8 Ways to Optimize Cloud Costs in 2024 and Beyond
It’s budgeting and planning season! And as many companies dive into budget preparation for 2024, we also see a lot of spending reports designed to help us understand trends and priorities. One of these reports caught my attention because of its focus on cloud spend. “The CFO’s guide to managing cloud costs for 2024” from Vertice One really summarizes the conversations I constantly have with the CFOs, CTOs, and other IT-related executives among VEscape Labs’ clients.
The Impact of Rising Cloud Costs
The pandemic years forced many companies to rethink the way they did business on a daily basis. Given the healthcare guidelines, most companies broke the paradigm of having to be physically present in an office to operate their business effectively and efficiently. Home offices were widely adopted.
However, this new philosophy challenged the technology infrastructure, as the previous mesh of infrastructure and technology solution was designed to cater to concentrations of employees working in specific locations, not a group of dispersed employees working from their homes. To respond to these new needs, IT executives were forced to adopt new approaches by using public cloud and SaaS versions of their most-used applications so employees could access the data and tools to perform their duties remotely.
According to statista.com, there was tremendous growth for public cloud between 2020 and 2023. Almost every year, the figures have been over 20% YOY growth - 2020 was the highest at 29.3% while 2022 was at 18.8%, and the projected figure for 2023 is 21.7%.
During 2021 and 2022, most of the increase in these expenses was offset by the reduction in office space expenditure as many organizations adopted a WFH (work from home) policy. Unfortunately, throughout 2023 many companies started adopting a leaner mentality and thousands of companies reduced their workforces.
As we get ready for 2024, finance leaders are now looking to cloud costs and SaaS fees as the next items on the chopping block. According to the Vertice One study, as many as “71% of the finance leaders are targeting SaaS spending as one of their top three measures to save money in 2024.”
This doesn’t come as a surprise when more than half (53%) of the surveyed companies are overspending on their cloud infrastructure. The definition of overspending in this case is a cost 20% over what was originally forecasted. Another interesting fact is that “32% of cloud spend goes to waste, due to idle, under-used or poorly optimized cloud resources.”
Use a FinOps (Financial Operations) Strategy to Reduce Cloud Costs without Sacrificing Efficiency and Convenience
I support all the CFOs embracing a more conservative approach when it comes to their cloud and SaaS expenses. However, I would advise them to perform these efforts by adopting a FinOps strategy.
Implementing a Financial Operations strategy will allow CFOs to reduce cloud costs without sacrificing efficiency and effectiveness, which is crucial for organizations looking to optimize their cloud spending.
Here are some steps you can take to achieve this balance:
Establish a Cloud Cost Management Team: Create a dedicated team responsible for managing cloud costs. This team should include members from finance, IT, and other relevant departments.
Define Clear Cost Ownership: Assign ownership of cloud resources to specific teams or individuals. This accountability encourages better cost control.
Set Budgets and Policies: Define clear budgets for cloud spending and establish policies for resource provisioning, usage, and cost allocation.
Implement Cost Monitoring and Reporting: Use cloud cost management tools to monitor spending in real time and generate reports. These tools help you identify cost anomalies and trends.
Implement Resource Right Sizing: Analyze the resource utilization data and adjust instance sizes to match actual requirements.
Monitor Data Transfer Costs: Keep an eye on data transfer costs between different services and regions. Optimize data transfer and cache frequently accessed data.
Automate Cost Optimization: Use automation and scripts to perform cost optimization tasks, such as resource scheduling, based on usage patterns.
Benchmark Costs: Compare your cloud costs with industry benchmarks to identify areas for further improvement.

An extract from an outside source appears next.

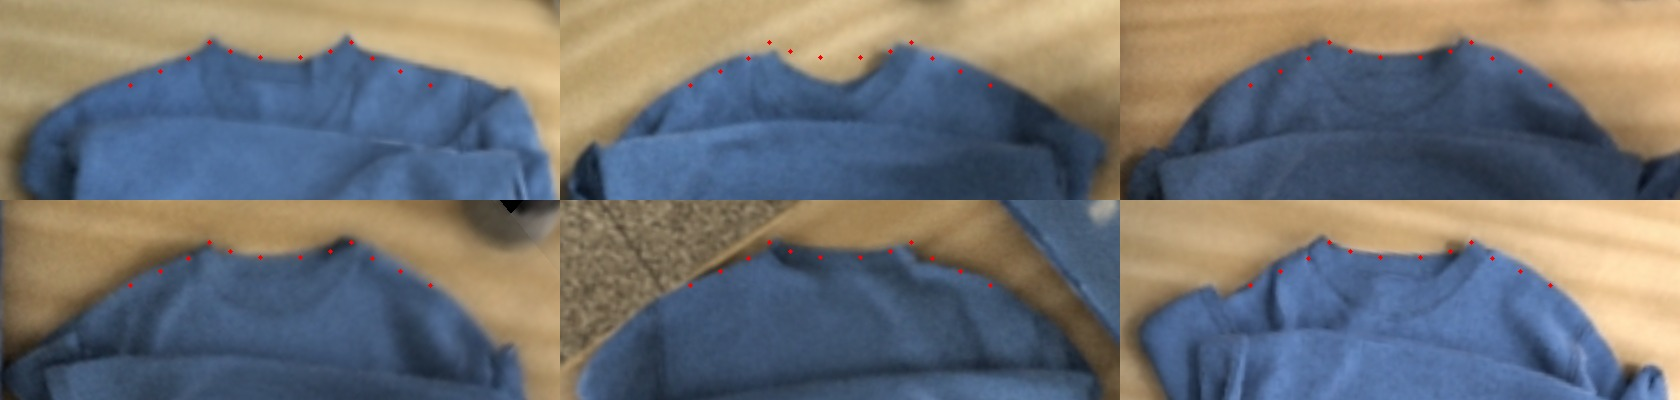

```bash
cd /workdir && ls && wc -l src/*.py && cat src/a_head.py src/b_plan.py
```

Companies that have successfully implemented a FinOps strategy use a mix of internal resources, cost optimization firms, and 3rd party tools to drive this analysis. Using external firms or 3rd party tools will ensure a non-biased perspective on the areas of opportunity that the organization needs to tackle.
In addition, given the rapid evolution of the cloud and SaaS industry, it’s better to leverage the expertise of those external resources rather than ask their internal resources to become experts in another element of their work.
An effective FinOps strategy allows companies to perform a detailed analysis through visibility of their technology needs, actual resource utilization, and big-ticket items. These insights will help CFOs make informed decisions on how to optimize their cloud and SaaS costs without sacrificing the efficiency and effectiveness of their products or services. At the same time, they can reduce the potential waste and overspend on cloud infrastructure.
We recommend getting started with a cloud cost assessment for CFOs to gain visibility.
The Bottom Line of Cloud Cost Optimization
A conservative approach to cloud spend is fine, but CFOs seeking to reduce cloud costs should use a strategic approach to weighing the benefits of cost-cutting with the efficiency benefits that a well-optimized cloud strategy can provide.